Nelle sue “Memorie per la storia di Ferrara”, Antonio Frizzi asserì che nell’anno 907 la rotta di Ficarolo non era ancora avvenuta e per dimostrarlo citò una concessione fatta da Giovanni XI, arcivescovo di Ravenna, di alcuni poderi, comprensivi di selve e valli:”…constitutae territorio Ferrariensi, plebe Sancti Martini in ruina …”. Tali terre avevano per confine :”… ab uno latere palestrina percurrens, ab alio latere Fraxenoni percurrente, seu a tertio latere fossola percurrente, atque a quarto latere Salecta de Arimana …”.

Ovvero, in tale documento si parla della località dell’attuale Ruina, la cui chiesa era dedicata a San Martino e confinava a sud con l’attuale Saletta, mentre a nord aveva diversi corsi d’acqua che, in qualche maniera, ne circoscrivevano i limiti: la Fossa della Frassinella (Fraxenoni), la Fossetta (Fossola) e la Fossa Filistina (Palestrina).

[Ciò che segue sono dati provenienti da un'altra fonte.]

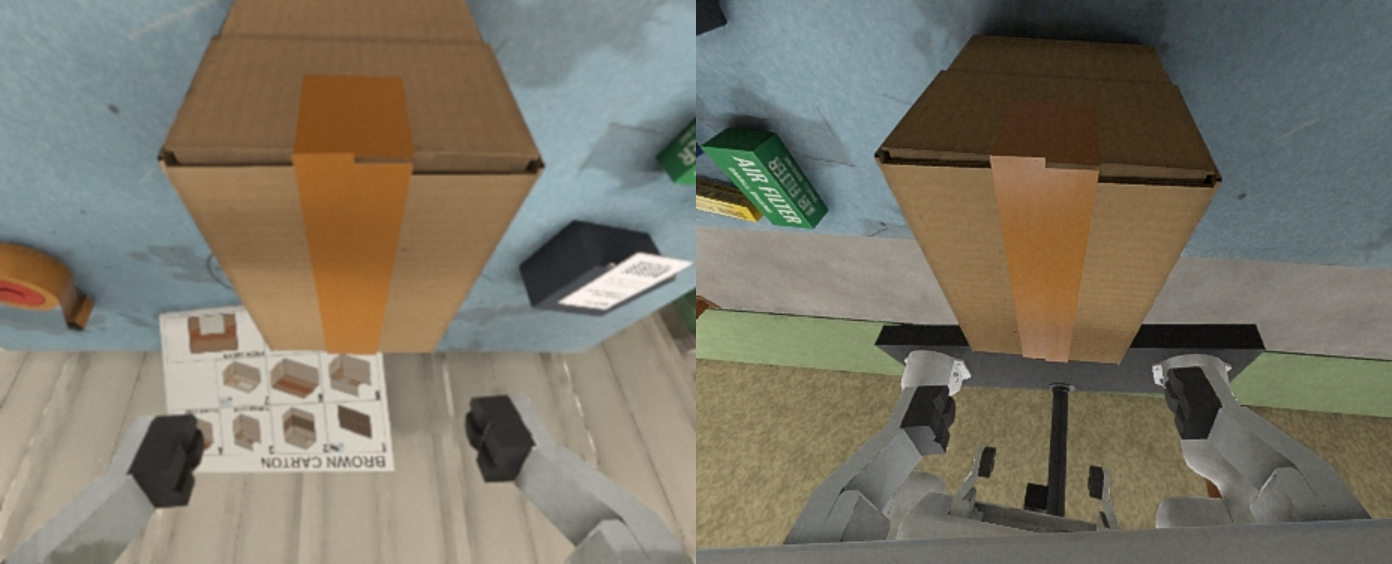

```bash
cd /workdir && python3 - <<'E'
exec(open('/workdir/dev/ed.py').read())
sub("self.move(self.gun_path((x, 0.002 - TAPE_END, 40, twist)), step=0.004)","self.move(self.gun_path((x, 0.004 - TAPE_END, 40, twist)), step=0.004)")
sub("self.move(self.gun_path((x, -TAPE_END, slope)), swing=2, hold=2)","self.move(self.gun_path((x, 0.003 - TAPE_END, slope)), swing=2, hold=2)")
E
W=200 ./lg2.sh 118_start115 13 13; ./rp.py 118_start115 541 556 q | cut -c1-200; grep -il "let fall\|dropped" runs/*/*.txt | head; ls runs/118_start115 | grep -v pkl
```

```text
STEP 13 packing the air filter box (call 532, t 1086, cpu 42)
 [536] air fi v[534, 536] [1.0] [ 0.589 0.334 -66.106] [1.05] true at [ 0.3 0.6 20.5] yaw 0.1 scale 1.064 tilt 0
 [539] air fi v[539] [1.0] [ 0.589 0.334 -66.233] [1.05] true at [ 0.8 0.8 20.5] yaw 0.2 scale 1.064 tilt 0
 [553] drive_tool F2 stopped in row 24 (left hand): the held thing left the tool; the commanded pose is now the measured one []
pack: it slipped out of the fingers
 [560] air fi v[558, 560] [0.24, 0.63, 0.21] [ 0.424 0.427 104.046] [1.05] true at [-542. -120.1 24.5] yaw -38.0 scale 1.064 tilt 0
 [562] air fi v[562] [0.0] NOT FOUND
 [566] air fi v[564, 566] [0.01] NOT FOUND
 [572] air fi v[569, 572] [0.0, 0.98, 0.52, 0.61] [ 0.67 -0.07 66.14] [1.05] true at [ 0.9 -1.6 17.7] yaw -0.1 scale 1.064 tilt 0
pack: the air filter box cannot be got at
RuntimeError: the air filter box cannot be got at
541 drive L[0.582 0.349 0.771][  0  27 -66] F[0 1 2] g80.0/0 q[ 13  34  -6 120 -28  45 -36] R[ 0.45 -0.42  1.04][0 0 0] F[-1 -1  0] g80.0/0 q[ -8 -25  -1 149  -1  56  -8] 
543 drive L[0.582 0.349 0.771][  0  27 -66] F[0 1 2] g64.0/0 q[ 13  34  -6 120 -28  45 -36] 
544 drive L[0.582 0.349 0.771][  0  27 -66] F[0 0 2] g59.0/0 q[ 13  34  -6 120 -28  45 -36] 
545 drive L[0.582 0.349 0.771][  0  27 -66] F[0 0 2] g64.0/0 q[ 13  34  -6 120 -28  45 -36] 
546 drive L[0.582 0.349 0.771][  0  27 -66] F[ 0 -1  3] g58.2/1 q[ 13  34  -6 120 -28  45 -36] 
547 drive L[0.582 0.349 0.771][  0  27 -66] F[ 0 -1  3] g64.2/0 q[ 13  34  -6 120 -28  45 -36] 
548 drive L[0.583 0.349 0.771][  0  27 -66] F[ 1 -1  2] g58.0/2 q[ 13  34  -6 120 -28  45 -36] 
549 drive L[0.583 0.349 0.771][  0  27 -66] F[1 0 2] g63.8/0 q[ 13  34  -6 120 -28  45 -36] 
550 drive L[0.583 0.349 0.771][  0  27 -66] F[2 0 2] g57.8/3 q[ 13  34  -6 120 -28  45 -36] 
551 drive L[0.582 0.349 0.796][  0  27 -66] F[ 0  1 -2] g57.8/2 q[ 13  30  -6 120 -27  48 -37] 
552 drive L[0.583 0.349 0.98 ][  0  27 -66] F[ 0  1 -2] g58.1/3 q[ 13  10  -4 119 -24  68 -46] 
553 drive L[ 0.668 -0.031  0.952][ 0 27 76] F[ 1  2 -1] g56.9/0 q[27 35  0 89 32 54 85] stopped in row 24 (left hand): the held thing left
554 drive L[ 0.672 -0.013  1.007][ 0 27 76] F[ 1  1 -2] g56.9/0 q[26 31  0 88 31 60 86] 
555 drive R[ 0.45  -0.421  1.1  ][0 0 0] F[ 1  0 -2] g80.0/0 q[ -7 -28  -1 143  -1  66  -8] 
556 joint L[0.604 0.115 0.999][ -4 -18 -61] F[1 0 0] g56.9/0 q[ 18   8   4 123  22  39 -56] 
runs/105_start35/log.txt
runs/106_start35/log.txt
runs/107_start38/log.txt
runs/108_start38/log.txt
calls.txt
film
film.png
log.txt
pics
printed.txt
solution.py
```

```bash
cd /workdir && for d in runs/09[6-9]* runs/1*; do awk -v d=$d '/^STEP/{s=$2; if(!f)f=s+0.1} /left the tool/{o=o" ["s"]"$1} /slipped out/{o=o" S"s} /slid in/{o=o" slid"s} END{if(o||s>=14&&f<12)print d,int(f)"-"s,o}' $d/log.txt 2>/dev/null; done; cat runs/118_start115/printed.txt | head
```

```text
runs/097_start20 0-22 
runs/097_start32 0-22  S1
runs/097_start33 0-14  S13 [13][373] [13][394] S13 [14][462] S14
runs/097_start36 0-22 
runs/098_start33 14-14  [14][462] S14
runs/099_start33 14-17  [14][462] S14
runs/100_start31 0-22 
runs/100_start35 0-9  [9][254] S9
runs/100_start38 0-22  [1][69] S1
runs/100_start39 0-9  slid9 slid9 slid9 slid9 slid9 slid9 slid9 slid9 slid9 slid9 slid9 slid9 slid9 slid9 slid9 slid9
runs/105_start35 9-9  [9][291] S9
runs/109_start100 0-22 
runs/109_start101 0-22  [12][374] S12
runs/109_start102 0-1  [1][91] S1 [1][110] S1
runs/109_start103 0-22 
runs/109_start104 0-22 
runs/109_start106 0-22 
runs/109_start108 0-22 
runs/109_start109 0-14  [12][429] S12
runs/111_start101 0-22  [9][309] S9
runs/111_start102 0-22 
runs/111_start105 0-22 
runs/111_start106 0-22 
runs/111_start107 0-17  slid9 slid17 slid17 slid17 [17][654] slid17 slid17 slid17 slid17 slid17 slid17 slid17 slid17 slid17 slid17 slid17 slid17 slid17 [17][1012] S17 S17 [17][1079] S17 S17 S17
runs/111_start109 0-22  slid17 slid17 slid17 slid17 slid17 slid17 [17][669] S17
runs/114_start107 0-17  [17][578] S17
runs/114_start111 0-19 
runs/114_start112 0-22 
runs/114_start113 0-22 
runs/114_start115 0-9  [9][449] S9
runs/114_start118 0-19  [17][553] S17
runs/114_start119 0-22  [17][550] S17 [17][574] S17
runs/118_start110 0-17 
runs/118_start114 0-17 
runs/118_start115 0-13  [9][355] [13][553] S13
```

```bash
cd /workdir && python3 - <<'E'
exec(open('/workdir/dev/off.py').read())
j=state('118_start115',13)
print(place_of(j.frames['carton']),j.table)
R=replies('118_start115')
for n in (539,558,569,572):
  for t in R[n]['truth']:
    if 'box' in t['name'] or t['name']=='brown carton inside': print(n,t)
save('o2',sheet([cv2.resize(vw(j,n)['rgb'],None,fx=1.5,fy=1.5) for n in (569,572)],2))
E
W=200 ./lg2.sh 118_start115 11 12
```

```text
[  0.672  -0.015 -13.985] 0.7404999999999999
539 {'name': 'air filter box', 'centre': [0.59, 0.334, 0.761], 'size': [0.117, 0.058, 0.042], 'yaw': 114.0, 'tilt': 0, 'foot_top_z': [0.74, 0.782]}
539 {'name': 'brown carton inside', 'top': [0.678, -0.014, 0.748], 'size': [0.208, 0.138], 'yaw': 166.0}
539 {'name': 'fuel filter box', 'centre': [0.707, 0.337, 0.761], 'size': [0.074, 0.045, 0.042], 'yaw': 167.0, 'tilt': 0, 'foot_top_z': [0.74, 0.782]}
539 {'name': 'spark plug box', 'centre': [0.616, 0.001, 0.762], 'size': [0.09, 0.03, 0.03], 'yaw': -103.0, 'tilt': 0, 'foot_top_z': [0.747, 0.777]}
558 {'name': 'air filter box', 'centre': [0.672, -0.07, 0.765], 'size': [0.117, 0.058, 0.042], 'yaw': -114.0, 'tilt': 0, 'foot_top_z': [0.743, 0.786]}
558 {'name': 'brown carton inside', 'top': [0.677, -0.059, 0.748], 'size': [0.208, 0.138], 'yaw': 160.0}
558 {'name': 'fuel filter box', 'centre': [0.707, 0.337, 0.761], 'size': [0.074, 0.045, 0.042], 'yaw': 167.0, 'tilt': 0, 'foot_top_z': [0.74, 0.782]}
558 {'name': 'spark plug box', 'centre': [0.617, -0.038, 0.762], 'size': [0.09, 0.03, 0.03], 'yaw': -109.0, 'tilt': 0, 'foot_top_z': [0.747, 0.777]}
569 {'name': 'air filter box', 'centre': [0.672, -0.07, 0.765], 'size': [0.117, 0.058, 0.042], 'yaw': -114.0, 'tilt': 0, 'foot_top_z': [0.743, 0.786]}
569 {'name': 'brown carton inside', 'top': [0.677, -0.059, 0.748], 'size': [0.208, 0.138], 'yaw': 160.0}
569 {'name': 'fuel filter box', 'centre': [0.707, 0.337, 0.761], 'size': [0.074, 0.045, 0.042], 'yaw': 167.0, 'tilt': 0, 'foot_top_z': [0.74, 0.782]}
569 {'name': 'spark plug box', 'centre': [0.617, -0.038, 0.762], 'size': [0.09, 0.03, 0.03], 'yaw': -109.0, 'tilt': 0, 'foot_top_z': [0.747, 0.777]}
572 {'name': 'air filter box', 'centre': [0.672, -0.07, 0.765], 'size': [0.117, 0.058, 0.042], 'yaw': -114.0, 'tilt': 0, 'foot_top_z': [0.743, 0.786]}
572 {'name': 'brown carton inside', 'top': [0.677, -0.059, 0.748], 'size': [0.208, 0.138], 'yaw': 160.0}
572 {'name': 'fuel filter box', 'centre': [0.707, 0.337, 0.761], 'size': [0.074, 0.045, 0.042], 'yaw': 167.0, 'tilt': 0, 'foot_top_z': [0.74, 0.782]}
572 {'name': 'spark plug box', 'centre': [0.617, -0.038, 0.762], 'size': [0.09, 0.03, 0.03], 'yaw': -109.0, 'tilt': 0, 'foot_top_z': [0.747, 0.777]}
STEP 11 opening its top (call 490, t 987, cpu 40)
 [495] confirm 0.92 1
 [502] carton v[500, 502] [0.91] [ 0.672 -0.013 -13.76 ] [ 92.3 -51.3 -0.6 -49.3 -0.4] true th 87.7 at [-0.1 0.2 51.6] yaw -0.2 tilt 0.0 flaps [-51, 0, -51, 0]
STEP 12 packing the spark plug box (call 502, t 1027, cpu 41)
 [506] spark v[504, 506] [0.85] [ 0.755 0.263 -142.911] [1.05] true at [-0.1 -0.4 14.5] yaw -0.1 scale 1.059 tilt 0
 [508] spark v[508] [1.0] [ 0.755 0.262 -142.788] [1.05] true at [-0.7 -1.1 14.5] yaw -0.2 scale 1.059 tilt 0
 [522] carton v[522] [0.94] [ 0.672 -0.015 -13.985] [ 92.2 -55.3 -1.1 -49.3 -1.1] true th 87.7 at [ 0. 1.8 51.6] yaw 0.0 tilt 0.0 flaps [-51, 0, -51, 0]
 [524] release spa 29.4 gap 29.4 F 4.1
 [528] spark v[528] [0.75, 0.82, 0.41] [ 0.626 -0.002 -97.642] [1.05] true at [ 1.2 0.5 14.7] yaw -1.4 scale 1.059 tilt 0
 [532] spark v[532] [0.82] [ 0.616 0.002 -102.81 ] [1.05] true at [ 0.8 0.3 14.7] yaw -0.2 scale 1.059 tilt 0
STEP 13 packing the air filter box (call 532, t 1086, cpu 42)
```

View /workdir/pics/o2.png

Stando poi a quanto narrato da don Sante Magro nella sua “Storia dell’Alto Polesine“, la Fossa Filistina era anticameente costituita dall’unione di tre corsi d’acqua: la Fossa di Ostiglia, la Fossetta ed il Tartarello. Per via delle sue acque perennemente limacciose essa venne anche chiamata “Tartaro“, mentre l’affluente principale conservò per un certo tempo il nome di Fossa Filistina, poi tramutatosi in un più semplice “Fossetta“. Infine, la sua ultima diramazione fu dapprima chiamata “Fossa Olobia” o solo “Olobia“, in seguito mutatasi nella suddetta Fossa di Ostiglia. Ora, poiché in tale documento non si nomina il fiume Po, che attualmente divide i confini citati, se ne deduce facilmente che nell’anno 907 la Rotta di Ficarolo non era ancora avvenuta.

1055: UN ANTICO PONTE

Nelle “Memorie” suddette il Frizzi sostenne l’esistenza di un privilegio, datato 1055, donato ai ferraresi dall’imperatore Enrico II. In tale documento si trova citato il termine “Actum ad Pontem“, che egli credette di individuare nella località di Ponte di Lago Scuro (Pontelagoscuro) in base alla seguente deduzione: poiché un ponte presuppone che vi sia un corso d’acqua, potrebbe essersi anche trattato del fiume Po. Tuttavia, dimostrando di non credere troppo a tale ipotesi, il Frizzi suggerì che quel “Pontem” avrebbe anche potuto benissimo trovarsi, anziché su di un fiume, su di una semplice riva di quel “Lago Oscuro” che si trovava nei pressi dell’attuale abitato di Pontelagoscuro.

1122: IL PADO VECLO

Sempre nelle stesse “Memorie“, il Frizzi annotò un’interessantissima notizia datata 30 ottobre 1122, già riportata da Ludovico Antonio  Muratori: si trattava dell’investitura di certi fondi, data da Gualtiero, arcivescovo di Ravenna, mentre si trovava “… in curte de Argenta …”, a tal Domenico Giudice, in nome di certo Casiotto, figlio di Sikelmo e d’Imizia. Tali terreni erano sparsiin diverse località, fra le quali ve n’era una denominata “Serinzana” o “Serenzana”, la quale era “… constituta in partibus Ferrariensibus, plebe S. Mariae in Figariolo in finibus eiusdem fundi qui vocatur Serenzana, ab uno latere Pado veclo a tertio Calle Cava et terra Aquariolo Tundulae …”.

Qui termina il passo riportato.